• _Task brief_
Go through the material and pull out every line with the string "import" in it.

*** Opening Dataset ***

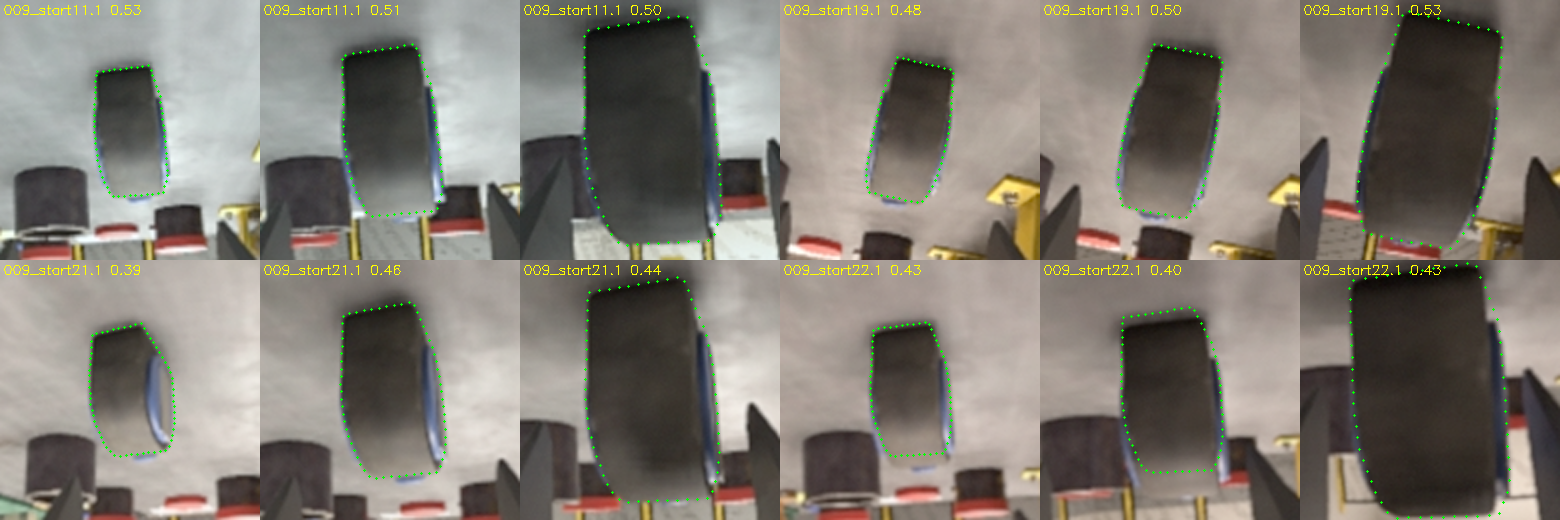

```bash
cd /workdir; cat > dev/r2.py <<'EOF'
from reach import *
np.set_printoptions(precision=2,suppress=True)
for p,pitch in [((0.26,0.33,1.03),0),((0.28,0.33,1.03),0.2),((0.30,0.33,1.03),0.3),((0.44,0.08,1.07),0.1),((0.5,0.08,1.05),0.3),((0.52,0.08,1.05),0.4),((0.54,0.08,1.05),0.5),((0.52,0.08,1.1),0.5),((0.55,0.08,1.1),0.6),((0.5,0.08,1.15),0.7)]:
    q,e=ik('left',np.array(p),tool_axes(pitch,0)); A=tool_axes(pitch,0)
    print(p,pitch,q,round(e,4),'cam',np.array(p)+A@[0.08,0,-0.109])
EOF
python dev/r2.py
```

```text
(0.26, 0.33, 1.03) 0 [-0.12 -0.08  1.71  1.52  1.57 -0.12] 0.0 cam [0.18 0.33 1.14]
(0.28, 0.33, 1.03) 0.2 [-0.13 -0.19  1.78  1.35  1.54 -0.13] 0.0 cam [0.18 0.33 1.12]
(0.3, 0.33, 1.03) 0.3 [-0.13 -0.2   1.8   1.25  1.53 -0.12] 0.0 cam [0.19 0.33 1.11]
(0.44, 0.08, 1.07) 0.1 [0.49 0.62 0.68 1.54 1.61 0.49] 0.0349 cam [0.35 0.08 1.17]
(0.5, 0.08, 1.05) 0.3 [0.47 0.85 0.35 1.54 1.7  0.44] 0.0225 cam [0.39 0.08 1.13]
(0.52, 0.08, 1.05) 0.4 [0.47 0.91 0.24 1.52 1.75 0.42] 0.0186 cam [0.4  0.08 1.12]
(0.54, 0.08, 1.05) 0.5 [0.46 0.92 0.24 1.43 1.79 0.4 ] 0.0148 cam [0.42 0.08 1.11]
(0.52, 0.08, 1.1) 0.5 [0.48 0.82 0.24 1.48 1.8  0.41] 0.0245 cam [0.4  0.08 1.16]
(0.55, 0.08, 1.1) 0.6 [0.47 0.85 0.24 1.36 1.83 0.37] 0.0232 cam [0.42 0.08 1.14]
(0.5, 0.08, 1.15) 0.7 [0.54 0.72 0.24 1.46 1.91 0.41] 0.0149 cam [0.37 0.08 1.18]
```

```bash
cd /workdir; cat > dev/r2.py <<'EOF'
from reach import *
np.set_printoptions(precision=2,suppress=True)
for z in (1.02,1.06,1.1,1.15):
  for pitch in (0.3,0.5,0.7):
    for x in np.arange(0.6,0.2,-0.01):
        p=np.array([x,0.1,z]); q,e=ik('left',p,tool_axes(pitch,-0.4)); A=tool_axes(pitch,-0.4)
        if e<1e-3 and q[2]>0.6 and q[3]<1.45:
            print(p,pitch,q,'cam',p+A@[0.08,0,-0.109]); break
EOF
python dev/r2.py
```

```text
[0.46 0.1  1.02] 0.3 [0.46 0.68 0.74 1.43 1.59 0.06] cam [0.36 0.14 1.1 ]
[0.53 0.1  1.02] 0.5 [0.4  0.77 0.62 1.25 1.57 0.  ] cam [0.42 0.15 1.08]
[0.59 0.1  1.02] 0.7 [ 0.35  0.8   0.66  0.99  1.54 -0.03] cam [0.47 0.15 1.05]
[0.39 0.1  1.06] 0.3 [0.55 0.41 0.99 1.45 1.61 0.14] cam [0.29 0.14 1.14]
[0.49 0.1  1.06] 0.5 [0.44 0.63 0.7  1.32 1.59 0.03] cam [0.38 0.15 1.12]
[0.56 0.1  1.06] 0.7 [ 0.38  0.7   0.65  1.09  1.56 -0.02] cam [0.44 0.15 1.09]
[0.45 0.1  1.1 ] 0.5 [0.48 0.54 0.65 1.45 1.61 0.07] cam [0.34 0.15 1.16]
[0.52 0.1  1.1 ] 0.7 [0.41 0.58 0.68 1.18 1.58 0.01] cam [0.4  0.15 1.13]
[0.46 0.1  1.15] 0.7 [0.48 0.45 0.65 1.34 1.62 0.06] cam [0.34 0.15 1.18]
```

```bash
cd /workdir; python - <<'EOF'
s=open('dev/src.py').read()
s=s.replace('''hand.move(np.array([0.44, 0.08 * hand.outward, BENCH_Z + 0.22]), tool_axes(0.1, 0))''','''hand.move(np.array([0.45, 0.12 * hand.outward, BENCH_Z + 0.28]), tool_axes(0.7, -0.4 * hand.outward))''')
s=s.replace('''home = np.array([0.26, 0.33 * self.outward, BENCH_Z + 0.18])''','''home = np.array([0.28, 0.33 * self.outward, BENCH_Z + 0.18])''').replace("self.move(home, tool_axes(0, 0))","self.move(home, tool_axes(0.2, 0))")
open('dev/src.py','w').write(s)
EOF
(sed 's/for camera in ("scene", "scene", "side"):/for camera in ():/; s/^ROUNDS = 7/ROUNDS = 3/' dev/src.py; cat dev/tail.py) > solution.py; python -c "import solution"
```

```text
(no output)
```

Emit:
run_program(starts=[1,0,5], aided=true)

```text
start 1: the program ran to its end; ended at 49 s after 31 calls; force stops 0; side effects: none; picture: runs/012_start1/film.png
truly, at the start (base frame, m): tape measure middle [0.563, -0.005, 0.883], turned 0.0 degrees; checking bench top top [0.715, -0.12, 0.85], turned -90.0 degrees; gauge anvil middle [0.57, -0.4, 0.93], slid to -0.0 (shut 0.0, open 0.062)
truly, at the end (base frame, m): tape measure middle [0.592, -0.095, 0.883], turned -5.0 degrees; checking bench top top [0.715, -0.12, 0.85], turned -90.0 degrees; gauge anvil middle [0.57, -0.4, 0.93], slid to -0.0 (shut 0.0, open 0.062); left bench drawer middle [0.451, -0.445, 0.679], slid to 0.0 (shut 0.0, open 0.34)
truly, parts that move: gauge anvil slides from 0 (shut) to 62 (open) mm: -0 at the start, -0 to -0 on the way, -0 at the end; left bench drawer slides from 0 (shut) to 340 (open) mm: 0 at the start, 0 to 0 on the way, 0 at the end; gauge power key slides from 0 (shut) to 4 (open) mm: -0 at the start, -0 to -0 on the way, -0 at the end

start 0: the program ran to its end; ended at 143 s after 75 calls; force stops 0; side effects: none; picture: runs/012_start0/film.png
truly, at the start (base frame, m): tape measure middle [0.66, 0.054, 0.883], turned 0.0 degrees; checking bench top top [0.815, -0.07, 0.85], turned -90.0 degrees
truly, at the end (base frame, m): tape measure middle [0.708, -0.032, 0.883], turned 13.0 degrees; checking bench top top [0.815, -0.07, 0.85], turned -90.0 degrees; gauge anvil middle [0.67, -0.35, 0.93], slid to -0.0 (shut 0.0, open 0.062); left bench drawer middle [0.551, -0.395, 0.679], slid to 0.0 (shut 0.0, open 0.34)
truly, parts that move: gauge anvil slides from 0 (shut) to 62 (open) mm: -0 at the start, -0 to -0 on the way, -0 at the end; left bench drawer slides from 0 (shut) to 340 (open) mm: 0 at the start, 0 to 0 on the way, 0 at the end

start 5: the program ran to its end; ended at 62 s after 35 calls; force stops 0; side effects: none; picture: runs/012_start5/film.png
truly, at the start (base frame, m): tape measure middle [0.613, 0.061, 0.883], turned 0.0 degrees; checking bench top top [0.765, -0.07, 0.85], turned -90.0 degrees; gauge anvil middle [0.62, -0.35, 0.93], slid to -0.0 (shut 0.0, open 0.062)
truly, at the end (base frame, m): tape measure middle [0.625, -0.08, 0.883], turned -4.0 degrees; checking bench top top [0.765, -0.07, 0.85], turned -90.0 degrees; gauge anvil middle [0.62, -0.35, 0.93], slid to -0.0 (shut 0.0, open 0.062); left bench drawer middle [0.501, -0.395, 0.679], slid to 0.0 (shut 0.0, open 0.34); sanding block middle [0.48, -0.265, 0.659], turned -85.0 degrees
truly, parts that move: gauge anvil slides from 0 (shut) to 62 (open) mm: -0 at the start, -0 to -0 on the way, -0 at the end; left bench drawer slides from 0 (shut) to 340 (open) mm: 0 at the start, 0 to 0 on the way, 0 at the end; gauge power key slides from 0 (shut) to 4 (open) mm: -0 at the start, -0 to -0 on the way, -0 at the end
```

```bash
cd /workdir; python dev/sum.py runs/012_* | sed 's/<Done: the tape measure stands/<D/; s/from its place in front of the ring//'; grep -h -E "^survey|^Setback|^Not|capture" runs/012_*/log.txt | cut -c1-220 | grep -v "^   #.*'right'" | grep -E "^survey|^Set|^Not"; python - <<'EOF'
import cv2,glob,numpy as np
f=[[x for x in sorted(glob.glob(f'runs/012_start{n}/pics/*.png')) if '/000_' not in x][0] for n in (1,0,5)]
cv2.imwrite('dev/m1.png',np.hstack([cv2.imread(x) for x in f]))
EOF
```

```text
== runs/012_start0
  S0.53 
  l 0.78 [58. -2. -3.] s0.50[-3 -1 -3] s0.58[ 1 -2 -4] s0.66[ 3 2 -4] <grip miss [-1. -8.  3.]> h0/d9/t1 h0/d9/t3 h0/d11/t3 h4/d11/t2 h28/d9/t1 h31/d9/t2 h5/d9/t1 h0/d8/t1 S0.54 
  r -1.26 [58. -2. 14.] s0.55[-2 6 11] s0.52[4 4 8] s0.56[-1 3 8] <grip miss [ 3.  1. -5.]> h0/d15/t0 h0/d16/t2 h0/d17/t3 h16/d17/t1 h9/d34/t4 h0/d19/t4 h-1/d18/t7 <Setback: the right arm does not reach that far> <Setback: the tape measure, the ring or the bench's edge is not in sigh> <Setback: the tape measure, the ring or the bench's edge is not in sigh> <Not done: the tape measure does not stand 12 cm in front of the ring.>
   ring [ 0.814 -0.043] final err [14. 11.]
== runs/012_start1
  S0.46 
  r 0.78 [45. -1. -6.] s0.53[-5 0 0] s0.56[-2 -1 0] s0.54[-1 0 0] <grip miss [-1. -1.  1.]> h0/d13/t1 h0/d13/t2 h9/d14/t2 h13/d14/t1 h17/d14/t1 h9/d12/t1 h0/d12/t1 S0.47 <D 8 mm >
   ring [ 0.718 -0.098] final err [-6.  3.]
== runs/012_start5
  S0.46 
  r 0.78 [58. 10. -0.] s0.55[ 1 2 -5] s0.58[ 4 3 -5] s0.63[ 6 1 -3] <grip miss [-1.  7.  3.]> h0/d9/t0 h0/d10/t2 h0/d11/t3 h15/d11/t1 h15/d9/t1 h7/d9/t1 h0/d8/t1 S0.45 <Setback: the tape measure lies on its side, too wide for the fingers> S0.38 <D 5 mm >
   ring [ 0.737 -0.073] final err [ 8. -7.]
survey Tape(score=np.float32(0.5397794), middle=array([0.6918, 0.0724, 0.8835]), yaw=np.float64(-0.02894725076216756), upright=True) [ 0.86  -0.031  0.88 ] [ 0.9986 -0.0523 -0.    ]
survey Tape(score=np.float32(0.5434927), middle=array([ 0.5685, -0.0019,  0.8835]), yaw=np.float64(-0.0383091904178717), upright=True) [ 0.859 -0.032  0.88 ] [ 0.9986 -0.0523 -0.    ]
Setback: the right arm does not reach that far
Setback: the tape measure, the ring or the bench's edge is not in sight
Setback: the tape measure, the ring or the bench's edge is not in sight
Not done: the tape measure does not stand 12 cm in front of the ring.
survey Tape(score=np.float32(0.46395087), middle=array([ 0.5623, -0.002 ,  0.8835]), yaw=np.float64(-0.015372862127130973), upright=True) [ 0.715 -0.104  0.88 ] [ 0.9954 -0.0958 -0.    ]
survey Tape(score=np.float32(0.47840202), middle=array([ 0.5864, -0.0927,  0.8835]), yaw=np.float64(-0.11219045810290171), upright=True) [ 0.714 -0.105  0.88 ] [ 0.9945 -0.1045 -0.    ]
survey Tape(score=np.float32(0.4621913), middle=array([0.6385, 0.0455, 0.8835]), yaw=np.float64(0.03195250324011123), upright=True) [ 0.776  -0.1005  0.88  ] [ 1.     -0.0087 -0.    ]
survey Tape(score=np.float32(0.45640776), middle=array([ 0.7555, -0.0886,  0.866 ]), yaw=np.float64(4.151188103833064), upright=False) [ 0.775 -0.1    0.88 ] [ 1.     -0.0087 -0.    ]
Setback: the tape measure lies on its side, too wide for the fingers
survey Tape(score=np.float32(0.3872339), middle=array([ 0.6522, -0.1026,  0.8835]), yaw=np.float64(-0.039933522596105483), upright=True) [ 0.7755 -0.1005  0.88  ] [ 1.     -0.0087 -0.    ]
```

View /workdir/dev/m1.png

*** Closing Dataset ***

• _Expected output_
from reach import *
from reach import *
(sed 's/for camera in ("scene", "scene", "side"):/for camera in ():/; s/^ROUNDS = 7/ROUNDS = 3/' dev/src.py; cat dev/tail.py) > solution.py; python -c "import solution"
import cv2,glob,numpy as np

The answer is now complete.